The number of jobs created in the US grew only modestly in December, as a weak year for the employment market in the world’s largest economy drew to a close.

Employers added 50,000 jobs in the final month of 2025, according to Labor Department data, which was fewer than expected. But the unemployment rate dipped to 4.4%.

Job gains last year were the smallest since 2020, when the Covid pandemic led to widespread cuts.

Businesses have been operating in an environment marked by US President Donald Trump’s dramatic policy changes, including tariffs, an immigration crackdown and cuts to government spending.

The US economy has held up in the face of these shifts, growing at an annual rate of 4.3% over the three months to September.

But the expansion – driven by steady consumer spending and a growth in exports – has not been accompanied by significant job creation.

On average, the US added just 49,000 roles per month in 2025, down from an estimated gain of two million a month the year before.

The Labor Department said the US also added 76,000 fewer new positions in October and November than previously estimated.

Retailers and manufacturers were among the sectors reporting losses last month, which were offset by hiring at health care employers, bars and restaurants.

The data underscores the mixed dynamics facing job-seekers in the US, where hiring has cooled markedly over the last year but fears of mass layoffs have not materialised.

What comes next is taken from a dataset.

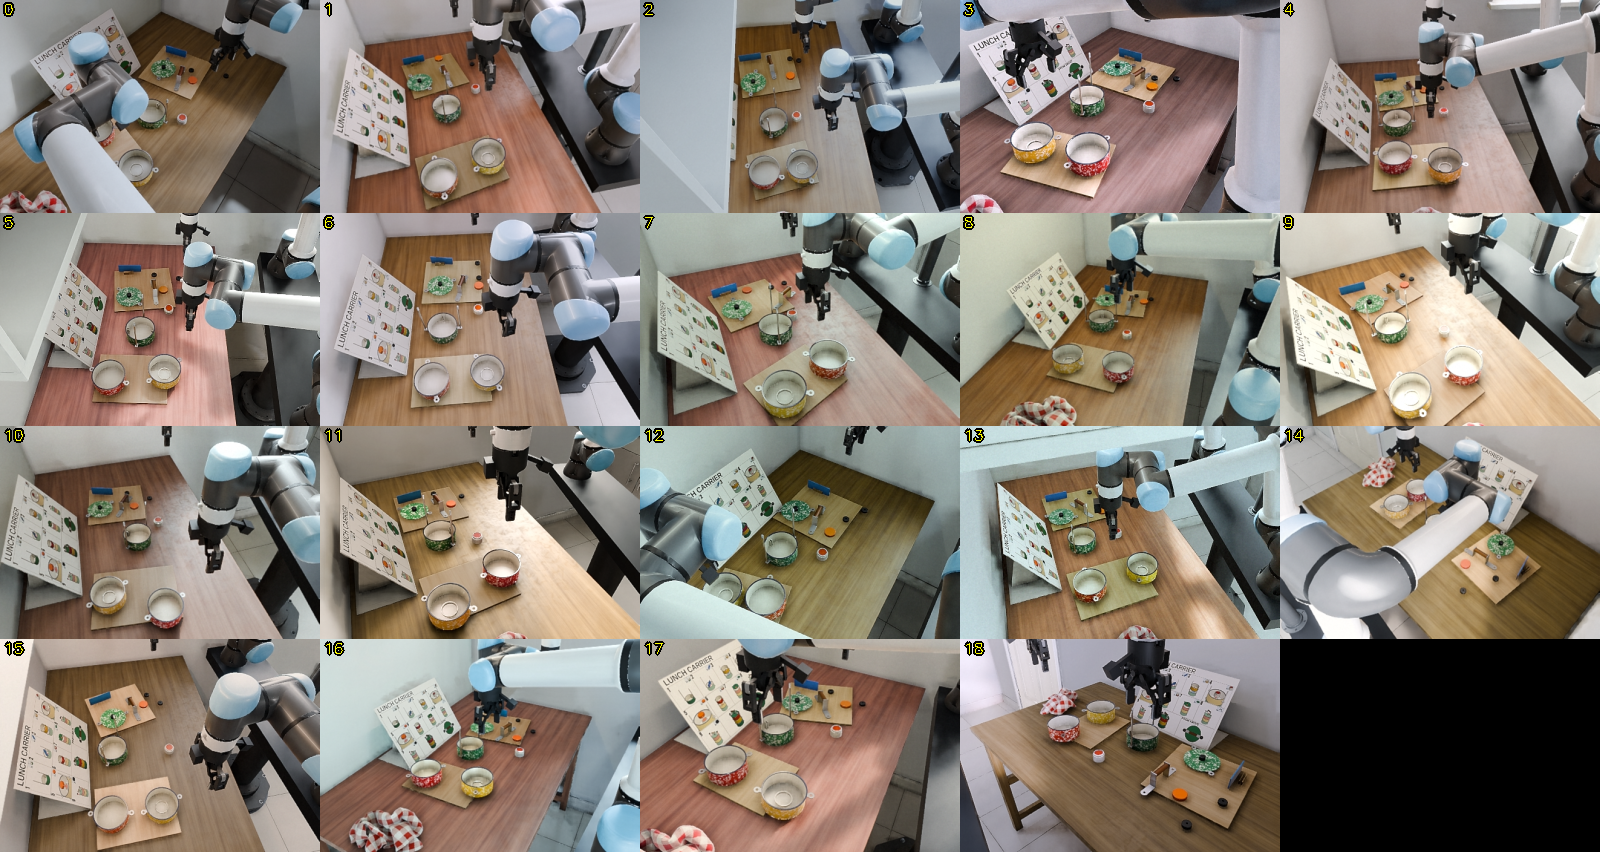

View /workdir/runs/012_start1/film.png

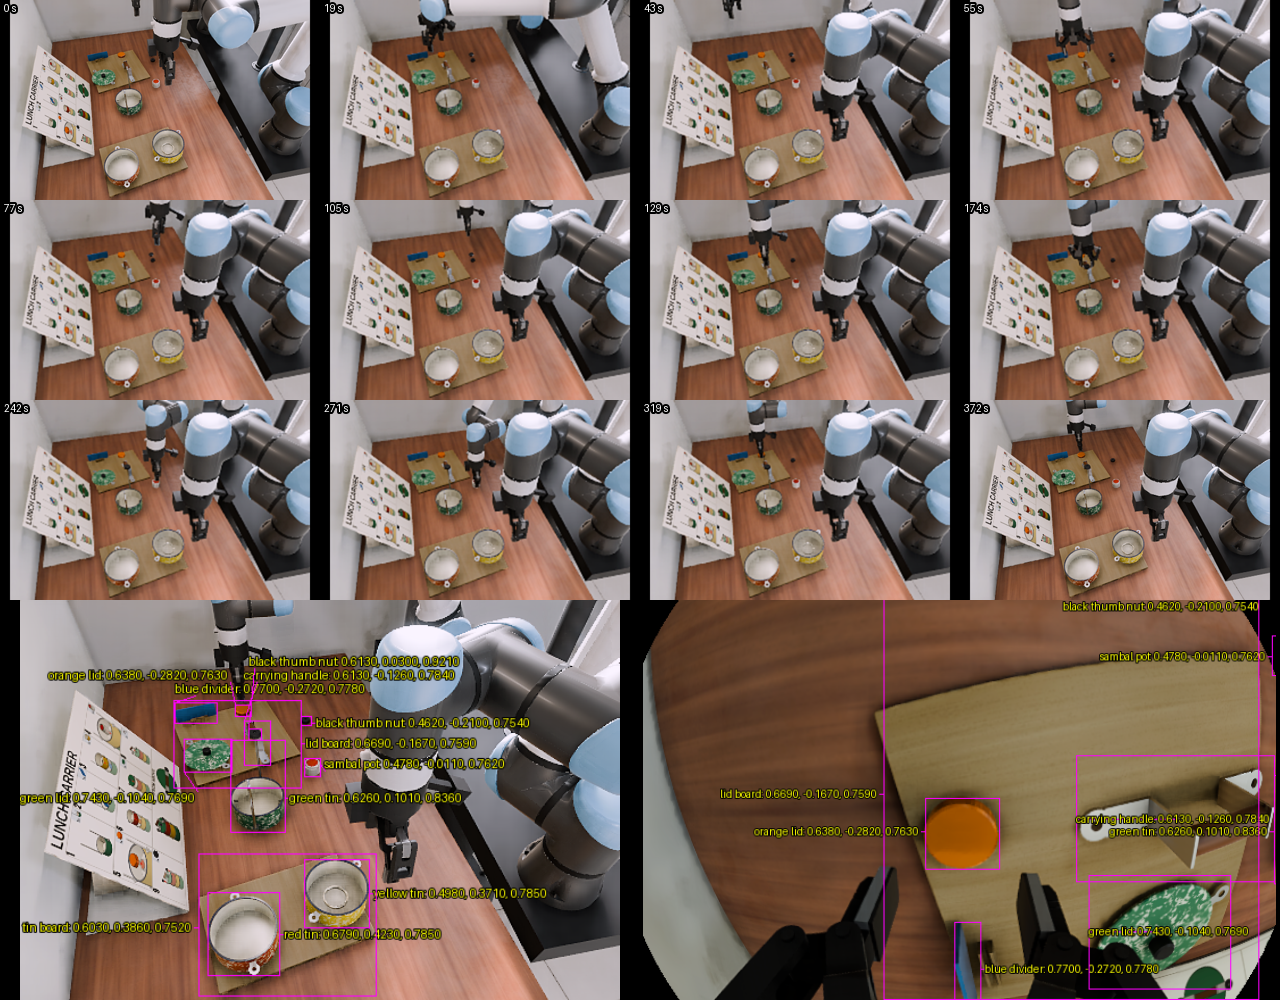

The US Federal Reserve central bank has responded to the slowdown by cutting its key lending rate in hopes of giving the economy a boost, despite concerns that inflation is still bubbling.

But the central bank is divided about how much lower borrowing costs should go.

Analysts said the latest figures – which showed the jobless rate recovering to the 4.4% level where it stood in September – would do little to resolve those debates.

“Today’s report confirms what we think has been evident for some time—the labor market is no longer working in favour of job seekers,” said Ellen Zentner, chief economic strategist for Morgan Stanley Wealth Management.

But she added: “Until the data provide a clearer direction, a divided Fed is likely to stay that way. Lower rates are likely coming this year, but the markets may have to be patient.”